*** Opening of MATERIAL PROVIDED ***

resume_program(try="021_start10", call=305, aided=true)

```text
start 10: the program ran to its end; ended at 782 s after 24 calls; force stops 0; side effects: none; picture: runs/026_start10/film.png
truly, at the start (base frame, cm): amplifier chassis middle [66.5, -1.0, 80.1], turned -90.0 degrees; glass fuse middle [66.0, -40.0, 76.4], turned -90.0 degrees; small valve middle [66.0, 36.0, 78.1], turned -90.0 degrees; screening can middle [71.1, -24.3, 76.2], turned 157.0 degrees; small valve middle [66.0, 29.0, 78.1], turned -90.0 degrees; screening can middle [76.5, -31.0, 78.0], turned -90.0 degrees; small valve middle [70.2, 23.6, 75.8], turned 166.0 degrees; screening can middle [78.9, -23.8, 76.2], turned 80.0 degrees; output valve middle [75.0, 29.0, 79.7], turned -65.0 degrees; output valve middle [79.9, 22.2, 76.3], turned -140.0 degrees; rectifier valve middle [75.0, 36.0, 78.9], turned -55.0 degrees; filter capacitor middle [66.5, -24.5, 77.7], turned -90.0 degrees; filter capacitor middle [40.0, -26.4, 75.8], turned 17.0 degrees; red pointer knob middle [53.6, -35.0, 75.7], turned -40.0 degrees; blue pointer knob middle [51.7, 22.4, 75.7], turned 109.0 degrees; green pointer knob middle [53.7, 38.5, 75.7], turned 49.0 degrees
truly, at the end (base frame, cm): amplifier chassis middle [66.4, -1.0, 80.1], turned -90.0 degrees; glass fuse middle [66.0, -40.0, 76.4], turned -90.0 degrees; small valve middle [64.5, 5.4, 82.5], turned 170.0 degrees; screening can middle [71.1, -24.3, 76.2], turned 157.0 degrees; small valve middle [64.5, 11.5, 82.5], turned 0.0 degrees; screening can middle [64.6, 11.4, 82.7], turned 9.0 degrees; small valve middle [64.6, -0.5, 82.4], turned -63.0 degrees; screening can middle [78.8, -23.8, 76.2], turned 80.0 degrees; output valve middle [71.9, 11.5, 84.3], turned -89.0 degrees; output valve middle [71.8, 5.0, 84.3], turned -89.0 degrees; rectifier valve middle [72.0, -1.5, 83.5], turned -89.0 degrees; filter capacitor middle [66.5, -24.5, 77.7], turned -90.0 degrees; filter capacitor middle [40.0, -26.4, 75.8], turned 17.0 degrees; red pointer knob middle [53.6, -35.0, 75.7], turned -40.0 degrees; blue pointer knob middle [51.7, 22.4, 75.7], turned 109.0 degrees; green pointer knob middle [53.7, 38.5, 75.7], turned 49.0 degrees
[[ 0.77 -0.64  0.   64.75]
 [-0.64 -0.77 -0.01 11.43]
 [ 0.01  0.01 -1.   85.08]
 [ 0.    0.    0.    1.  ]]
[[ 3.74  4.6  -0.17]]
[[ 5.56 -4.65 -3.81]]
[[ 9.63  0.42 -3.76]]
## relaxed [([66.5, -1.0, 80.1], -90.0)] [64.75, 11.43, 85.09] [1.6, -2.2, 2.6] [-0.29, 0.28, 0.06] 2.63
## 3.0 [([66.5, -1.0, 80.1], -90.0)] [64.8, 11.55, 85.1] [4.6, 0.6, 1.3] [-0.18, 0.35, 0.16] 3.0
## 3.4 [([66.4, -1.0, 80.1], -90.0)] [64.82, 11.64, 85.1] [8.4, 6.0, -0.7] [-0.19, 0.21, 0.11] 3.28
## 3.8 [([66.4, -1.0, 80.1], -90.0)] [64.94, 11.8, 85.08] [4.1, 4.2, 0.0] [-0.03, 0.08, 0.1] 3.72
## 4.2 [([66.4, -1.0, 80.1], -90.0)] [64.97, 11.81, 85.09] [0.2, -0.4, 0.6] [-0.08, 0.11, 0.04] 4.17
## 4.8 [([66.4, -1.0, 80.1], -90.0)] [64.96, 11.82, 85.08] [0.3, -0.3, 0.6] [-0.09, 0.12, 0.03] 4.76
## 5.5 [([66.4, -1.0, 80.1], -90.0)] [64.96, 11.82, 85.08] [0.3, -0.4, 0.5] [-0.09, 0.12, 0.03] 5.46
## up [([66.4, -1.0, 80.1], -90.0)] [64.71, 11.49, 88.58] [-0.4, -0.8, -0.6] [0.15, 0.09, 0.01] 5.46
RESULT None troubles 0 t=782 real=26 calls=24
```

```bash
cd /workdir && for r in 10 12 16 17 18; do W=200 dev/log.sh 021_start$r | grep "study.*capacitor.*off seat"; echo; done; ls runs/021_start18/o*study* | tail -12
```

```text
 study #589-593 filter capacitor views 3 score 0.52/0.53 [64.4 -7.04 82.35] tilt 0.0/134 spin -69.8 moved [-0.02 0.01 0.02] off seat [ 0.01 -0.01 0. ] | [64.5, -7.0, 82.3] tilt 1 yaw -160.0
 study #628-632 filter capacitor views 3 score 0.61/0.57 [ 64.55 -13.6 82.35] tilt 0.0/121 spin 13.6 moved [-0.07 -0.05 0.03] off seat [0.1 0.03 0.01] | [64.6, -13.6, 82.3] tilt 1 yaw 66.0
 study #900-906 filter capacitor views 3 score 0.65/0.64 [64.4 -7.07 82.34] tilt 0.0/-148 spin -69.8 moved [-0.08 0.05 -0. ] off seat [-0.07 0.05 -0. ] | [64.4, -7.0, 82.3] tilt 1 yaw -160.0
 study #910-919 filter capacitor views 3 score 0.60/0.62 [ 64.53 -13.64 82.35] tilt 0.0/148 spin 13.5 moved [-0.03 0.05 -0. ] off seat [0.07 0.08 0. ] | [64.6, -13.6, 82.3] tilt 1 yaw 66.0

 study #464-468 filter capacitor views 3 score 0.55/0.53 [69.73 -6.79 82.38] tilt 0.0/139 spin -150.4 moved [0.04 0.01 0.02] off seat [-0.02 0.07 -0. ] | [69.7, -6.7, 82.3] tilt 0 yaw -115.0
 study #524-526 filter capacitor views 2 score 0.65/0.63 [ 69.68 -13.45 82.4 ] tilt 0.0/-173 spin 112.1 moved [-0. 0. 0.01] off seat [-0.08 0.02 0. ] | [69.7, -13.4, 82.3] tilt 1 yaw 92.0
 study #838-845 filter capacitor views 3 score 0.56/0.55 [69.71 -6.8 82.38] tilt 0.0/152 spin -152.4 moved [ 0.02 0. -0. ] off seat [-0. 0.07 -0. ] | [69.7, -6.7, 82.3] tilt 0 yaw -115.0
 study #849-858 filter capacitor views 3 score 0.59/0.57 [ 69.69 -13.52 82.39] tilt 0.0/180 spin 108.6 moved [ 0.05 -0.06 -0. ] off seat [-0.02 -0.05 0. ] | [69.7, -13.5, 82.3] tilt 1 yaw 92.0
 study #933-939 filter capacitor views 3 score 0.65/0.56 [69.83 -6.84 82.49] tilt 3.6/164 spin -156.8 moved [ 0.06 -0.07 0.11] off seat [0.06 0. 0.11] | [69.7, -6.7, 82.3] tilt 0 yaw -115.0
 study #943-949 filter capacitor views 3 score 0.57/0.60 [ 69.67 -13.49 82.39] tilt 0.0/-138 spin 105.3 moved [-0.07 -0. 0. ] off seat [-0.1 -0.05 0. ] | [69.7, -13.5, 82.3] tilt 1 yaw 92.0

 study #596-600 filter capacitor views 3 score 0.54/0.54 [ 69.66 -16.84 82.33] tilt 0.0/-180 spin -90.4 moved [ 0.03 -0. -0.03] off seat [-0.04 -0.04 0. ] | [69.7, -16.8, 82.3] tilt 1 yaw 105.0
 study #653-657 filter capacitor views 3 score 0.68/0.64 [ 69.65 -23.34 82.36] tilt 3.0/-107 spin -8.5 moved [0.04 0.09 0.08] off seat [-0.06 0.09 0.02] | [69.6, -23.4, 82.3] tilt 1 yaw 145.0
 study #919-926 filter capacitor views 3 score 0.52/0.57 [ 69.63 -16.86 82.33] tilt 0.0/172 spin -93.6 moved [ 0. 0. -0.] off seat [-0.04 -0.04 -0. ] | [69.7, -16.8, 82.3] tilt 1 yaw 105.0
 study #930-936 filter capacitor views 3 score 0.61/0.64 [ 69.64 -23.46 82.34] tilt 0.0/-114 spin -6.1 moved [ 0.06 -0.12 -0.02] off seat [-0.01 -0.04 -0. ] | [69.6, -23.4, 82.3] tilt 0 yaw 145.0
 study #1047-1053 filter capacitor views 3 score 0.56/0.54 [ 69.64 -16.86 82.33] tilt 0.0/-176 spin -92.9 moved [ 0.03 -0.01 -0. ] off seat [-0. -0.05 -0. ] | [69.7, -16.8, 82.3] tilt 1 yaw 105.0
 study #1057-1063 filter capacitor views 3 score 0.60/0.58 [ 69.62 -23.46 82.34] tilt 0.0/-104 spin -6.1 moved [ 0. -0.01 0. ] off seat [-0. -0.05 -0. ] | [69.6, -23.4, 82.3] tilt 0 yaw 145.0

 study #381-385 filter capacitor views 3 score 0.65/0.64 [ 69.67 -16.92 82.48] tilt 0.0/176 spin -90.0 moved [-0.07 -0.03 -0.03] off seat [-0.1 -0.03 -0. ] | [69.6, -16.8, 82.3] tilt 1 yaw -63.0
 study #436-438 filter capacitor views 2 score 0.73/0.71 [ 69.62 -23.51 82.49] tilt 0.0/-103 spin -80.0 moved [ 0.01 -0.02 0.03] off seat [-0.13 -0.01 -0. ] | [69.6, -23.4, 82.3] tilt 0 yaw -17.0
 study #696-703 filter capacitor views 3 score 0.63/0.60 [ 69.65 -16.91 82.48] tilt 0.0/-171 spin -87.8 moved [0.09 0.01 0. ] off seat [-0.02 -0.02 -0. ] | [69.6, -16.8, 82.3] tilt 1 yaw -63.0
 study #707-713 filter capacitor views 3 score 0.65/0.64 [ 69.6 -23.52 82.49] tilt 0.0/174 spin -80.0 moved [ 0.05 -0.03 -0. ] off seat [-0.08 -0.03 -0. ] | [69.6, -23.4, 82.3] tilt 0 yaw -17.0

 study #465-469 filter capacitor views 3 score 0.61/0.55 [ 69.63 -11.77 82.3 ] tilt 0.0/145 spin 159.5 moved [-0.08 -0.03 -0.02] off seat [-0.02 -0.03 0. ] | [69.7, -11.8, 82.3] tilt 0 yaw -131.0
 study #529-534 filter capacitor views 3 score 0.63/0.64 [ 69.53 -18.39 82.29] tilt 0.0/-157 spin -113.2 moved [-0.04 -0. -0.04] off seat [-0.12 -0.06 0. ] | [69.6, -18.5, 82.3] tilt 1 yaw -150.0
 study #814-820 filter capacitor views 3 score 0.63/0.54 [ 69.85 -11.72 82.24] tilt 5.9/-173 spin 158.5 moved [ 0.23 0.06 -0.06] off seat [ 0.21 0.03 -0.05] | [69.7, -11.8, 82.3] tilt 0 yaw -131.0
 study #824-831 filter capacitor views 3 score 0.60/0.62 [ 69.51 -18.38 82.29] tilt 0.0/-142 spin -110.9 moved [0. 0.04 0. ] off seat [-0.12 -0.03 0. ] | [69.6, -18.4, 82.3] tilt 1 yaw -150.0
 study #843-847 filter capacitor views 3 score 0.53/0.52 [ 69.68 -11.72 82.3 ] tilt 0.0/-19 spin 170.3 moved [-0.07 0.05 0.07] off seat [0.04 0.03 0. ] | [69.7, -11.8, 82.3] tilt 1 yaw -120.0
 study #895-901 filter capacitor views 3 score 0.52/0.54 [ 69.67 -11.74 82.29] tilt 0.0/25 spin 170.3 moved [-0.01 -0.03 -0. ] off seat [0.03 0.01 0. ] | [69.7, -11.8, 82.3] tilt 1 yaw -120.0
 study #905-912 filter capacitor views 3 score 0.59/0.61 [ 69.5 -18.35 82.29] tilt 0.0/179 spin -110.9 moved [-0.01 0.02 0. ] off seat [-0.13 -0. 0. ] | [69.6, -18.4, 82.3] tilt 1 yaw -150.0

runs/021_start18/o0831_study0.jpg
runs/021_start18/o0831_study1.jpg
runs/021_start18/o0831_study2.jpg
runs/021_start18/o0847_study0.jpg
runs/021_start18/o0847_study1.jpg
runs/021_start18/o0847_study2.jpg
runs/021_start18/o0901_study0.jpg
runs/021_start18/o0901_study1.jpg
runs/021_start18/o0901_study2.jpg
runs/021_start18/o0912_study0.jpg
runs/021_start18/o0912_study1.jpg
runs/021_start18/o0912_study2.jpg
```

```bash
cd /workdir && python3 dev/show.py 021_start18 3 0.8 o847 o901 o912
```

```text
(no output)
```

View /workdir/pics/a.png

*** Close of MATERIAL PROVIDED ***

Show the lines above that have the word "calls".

start 10: the program ran to its end; ended at 782 s after 24 calls; force stops 0; side effects: none; picture: runs/026_start10/film.png
RESULT None troubles 0 t=782 real=26 calls=24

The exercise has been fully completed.